19590710 - 10 luglio

Discorso Divino di Bhagavan Sri Sathya Sai Baba

La Verità fondamentale

[1] Questa vita, che comincia con un pianto, deve terminare con un sorriso. Quando eravate neonati, sebbene tutti intorno vi sorridessero, voi continuavate a vagire; ma quando morirete, tutti devono piangere la vostra scomparsa, mentre voi dovreste sorridere in pace, con serena accettazione. I piaceri che derivano dal godimento sensoriale, alla fine devono essere trasmutati nell’estasi dell’unione con Dio. Rinunciate gradualmente ai piaceri dei sensi e sviluppate il gusto per un piacere più elevato e duraturo che sorge dall’intimo della vostra stessa personalità. Per raggiungere l’unione con Dio, la devozione è la cosa più importante: è insieme la testa e la corona; anche la pace e la gioia sono altrettanto essenziali. Il fuoco del dolore e della gioia arde quando la fornace della mente è alimentata dal combustibile dei vāsanā, le impressioni lasciate nella mente dalle azioni delle vite passate. Togliete il combustibile, ed il fuoco si estinguerà; eliminate i vāsanā, cioè la forza esercitata dagli impulsi, dagli stimoli e dalle passioni, e diverrete padroni di voi stessi. Questa purificazione si ottiene con lo yoga mediante vari esercizi fisici e psicologici, però la devozione è il mezzo più semplice per raggiungerla; il ricordo del Nome di Dio è sufficiente. Si afferma che nel Tretā Yuga il Nome di SītāRāma fosse sufficiente, che nel Dvāpara Yuga bastasse quello di RādheShyāma, ma ora vi dico che nel presente Kali Yuga tutti i Nomi divini possiedono tale capacità.

[2] Quando recitate il nome RādheShyāma dovete soffermarvi sul suo significato; i più profondi misteri di questa parola devono essere ben presenti nella vostra mente. In tal modo la ripetizione del Nome divino conferirà rapidi risultati. Rādhā non è una persona, ma simboleggia Dharā, che significa la terra o natura, Jada, la creazione. Krishna o Shyāma è il Creatore, il Principio Attivo, ovvero la Consapevolezza, il Purusha, lo Spirito Supremo. Shakti, l’Energia Divina, è Dio; l’individuo è il Jīva, l’anima individuale che ha assunto nome e forma. L’Oceano è Shakti e l’onda è il Jīva. Tutto il sapore, la forza ed il fragore dell’onda si originano dall’Oceano ed in esso si dissolvono. La scomparsa del nome e della forma dell’onda è chiamata Moksha, liberazione, cioè la fusione dell’onda nell’Oceano da cui apparentemente sembrava differire. In altre parole, la liberazione consiste nella ‘de-individualizzazione’, ovvero annullamento della propria individualità. Quando nei bhajan cantate i Nomi di Dio, dovete contemplare la loro verità di fondo. Nel bhajan ‘Hare Rāma Hare Rāma, Rāma Rāma Hare Hare; Hare Krishna Hare Krishna, Krishna Krishna Hare Hare’ – ci sono sedici parole, ognuna delle quali indica una virtù che deve essere coltivata insieme al canto del bhajan.

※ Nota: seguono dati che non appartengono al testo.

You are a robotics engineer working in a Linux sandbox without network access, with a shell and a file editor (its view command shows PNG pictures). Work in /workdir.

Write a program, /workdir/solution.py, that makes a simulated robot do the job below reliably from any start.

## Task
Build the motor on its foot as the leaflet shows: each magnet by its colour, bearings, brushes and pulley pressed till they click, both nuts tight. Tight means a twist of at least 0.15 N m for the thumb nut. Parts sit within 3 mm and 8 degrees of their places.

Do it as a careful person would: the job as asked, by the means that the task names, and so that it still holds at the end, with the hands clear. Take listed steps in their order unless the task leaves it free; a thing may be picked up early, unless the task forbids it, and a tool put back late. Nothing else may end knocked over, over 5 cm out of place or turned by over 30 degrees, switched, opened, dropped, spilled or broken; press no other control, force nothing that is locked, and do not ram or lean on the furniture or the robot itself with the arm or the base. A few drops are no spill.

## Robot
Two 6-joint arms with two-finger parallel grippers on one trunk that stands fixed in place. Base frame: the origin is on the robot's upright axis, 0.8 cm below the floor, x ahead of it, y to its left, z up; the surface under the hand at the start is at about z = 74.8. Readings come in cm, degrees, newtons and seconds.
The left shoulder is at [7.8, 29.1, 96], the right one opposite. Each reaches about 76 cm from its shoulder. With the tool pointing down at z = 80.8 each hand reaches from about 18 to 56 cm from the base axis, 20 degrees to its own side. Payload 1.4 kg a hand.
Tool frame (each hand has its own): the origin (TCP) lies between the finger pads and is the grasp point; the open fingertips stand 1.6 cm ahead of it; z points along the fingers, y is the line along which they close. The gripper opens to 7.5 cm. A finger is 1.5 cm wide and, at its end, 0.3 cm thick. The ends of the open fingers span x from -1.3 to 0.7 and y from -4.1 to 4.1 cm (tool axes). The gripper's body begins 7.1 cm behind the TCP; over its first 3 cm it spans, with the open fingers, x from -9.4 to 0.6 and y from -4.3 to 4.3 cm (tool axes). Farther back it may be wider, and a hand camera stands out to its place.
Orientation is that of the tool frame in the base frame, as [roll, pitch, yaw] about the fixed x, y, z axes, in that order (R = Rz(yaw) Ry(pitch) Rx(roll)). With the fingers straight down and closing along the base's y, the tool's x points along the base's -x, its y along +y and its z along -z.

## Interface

Il devoto deve essere: colmo di devozione, pronto a gioire del dolore, libero dall’attaccamento a ciò che è transitorio, desideroso di servire il Signore, di retta condotta, caritatevole, di reputazione ineccepibile, con un carattere senza difetti, pienamente soddisfatto, ricco di buone qualità, dotato di tutte le virtù, provvisto del frutto della conoscenza, di matura saggezza, padrone di sé, di irreprensibile comportamento sociale, pieno di umiltà e totalmente abbandonato a Dio. L’aspirante deve almeno pregare, ripetendo verbalmente ogni singola qualità, affinché tali virtù possano crescere e svilupparsi in lui, portandolo così più vicino alla meta. Quando le avrà pienamente conseguite, potrà affermare: “Egli è me stesso, io sono Lui.”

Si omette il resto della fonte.